The World Health Organization (WHO) has pleaded with youths globally to stop partying so that the world can beat Covid-19 pandemic.
The appeal was made by the Health Emergencies Programme head Michael Ryan on Wednesday.
“Younger people also need to take on board that they have a responsibility,” said Ryan in an online discussion.
“Ask yourself the question: do I really need to go to that party?”
Government officials and health experts are now making desperate pleas for young people to stop partying and travelling, saying their restraint could save lives.
Young people are less likely to suffer a severe form of the respiratory disease than their parents or grandparents, but the proportion of those infected aged 15-24 has risen three-fold in about five months, WHO data shows.
Ryan said young people were often discreet in giving their details or disclosing friends’ names to contact tracers. “It’s tough but it is what is needed to stop the virus.”
Since the first case of Covid-19 was reported in Kenya, dozens of youths have been arrested across the country partying in locked rooms in total disregard to Covid-19 containment rules.
The most high profile arrest involved the youthful Nairobi Senator Johnson Sakaja who in July pleaded guilty to breaching curfew orders when he was found at Ladies Lounge in Kilimani.
The charge sheet stated that Mr Sakaja, having not been listed on the schedule to the Public Order 2020 (State Curfew), was found drinking alcohol in contravention of the State’s curfew orders imposed to contain the virus.

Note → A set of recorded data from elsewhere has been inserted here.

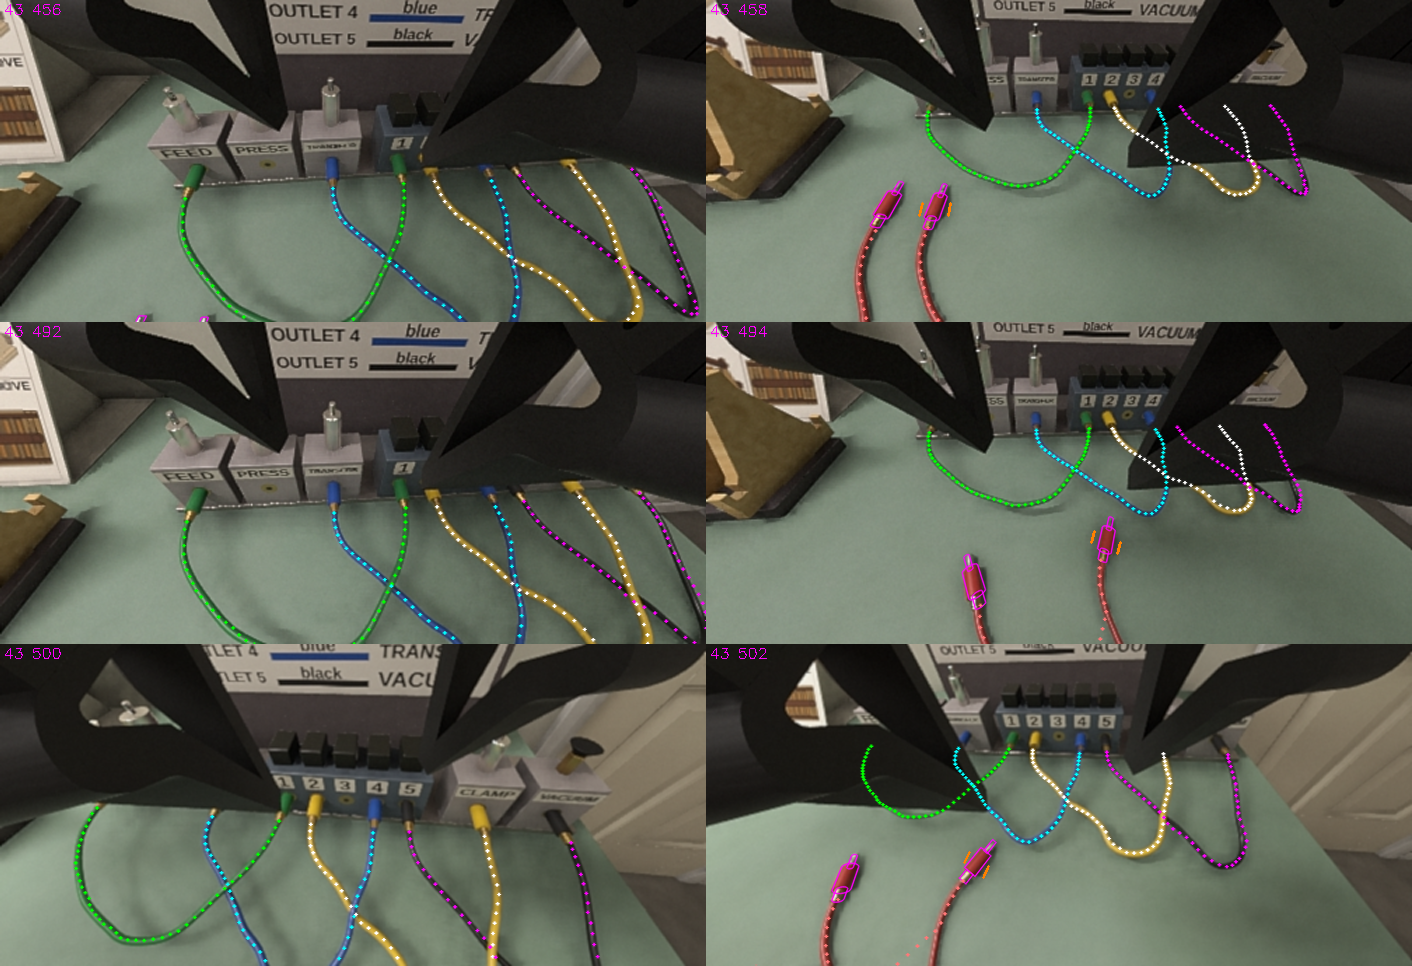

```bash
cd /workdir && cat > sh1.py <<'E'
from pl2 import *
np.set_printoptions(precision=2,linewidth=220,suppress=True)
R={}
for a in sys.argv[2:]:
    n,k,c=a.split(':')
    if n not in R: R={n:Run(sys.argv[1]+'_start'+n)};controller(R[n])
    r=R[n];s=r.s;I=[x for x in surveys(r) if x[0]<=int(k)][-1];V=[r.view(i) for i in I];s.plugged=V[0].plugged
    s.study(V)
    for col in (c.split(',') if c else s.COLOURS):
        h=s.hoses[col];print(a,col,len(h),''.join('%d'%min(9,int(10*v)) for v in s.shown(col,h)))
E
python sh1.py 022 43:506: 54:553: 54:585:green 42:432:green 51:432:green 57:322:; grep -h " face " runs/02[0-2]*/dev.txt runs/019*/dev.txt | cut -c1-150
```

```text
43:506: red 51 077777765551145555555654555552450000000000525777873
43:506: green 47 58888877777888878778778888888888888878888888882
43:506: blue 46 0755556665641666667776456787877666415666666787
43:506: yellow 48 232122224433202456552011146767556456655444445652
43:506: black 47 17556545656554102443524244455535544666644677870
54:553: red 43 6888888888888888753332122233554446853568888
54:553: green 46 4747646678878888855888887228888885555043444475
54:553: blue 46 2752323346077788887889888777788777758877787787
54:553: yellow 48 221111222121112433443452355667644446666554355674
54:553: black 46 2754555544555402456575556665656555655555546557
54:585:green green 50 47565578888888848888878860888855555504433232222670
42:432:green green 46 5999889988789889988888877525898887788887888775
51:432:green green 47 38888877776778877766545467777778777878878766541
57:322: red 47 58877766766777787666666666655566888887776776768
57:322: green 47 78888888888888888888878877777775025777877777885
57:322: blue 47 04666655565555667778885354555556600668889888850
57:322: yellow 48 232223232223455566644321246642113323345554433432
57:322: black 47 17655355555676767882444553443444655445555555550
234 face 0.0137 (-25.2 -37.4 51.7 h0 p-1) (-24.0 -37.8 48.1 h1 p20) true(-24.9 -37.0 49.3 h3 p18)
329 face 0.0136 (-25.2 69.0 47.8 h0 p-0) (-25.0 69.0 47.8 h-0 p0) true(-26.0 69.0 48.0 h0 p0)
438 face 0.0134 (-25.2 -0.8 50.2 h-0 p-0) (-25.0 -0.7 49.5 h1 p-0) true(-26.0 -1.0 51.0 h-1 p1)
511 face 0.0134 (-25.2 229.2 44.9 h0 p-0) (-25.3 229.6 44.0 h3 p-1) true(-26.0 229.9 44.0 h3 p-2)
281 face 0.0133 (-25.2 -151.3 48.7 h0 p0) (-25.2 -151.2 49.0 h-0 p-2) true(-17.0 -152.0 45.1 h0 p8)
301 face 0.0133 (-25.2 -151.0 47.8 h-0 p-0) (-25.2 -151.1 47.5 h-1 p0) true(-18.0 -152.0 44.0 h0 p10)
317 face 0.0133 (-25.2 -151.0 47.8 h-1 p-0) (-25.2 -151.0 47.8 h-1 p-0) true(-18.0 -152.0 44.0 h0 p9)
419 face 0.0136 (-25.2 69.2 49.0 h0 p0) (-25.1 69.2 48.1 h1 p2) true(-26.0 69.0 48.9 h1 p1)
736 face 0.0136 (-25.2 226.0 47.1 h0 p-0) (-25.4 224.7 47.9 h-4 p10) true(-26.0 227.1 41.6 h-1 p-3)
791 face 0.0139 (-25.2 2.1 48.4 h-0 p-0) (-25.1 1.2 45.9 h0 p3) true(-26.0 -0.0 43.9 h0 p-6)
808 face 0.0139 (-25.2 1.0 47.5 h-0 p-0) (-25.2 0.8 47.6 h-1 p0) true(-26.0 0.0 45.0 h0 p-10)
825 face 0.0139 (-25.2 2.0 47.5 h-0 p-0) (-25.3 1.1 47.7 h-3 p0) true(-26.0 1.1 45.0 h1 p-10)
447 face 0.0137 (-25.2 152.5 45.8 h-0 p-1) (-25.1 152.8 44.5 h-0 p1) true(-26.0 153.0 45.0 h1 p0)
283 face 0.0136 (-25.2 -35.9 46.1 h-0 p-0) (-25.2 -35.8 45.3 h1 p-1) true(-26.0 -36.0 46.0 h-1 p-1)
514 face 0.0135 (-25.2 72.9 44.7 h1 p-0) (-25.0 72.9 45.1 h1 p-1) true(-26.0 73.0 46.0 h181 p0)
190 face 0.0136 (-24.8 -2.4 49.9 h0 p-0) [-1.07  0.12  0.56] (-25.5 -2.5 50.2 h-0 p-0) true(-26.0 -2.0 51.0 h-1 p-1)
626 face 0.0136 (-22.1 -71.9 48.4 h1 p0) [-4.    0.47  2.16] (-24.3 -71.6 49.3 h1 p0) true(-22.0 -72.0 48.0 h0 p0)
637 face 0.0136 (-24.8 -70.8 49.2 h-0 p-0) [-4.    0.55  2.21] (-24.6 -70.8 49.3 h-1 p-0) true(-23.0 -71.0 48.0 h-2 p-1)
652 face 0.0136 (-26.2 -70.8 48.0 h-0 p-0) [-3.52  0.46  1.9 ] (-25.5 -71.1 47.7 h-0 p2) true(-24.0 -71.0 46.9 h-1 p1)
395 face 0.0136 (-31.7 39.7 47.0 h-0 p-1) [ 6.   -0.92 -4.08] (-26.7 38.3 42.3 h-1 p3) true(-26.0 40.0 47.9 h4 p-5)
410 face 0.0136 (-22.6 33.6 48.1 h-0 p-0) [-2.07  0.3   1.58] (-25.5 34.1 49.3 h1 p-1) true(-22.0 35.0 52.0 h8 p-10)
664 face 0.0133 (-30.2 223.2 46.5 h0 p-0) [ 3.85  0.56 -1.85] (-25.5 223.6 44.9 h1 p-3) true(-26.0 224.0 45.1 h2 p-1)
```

He was fined Sh15,000.
Majority of the young are unbothered and unafraid of the pandemic so they bend rules by moving social events to their houses, inside cars, parks, and other open spaces.
But as cases continue to rise in the country, there are more infections and even deaths among younger people, challenging the initial belief that they stood a better chance of beating Covid-19.
While young people may feel invincible because they are not getting severe symptoms, they are driving the surge of infections, which experts say is putting the vulnerable population at risk.
In June, the country recorded its first death of a young person, although the 33-year-old patient had kidney problems, which may have been a factor.
Since then, three more deaths in the younger age group have occurred, the major difference being that none of the patients had a pre-existing condition, causing jitters among health experts and scientists.
Five months into the war against the pandemic in Kenya, health officials are consistently imploring young people to wear masks and practise social distancing.
Data in a daily situation report from the Ministry of Health shows that younger adults are also getting Covid-19, with some requiring hospitalisation and even intensive care.
For example, the situation report shows, majority of the cases 9,865 (56 per cent) are in the age group of 20 and 39 years, with 4,010 (47 per cent) in the 20-29 group and 5,855 (65 per cent) in the 30-39 group.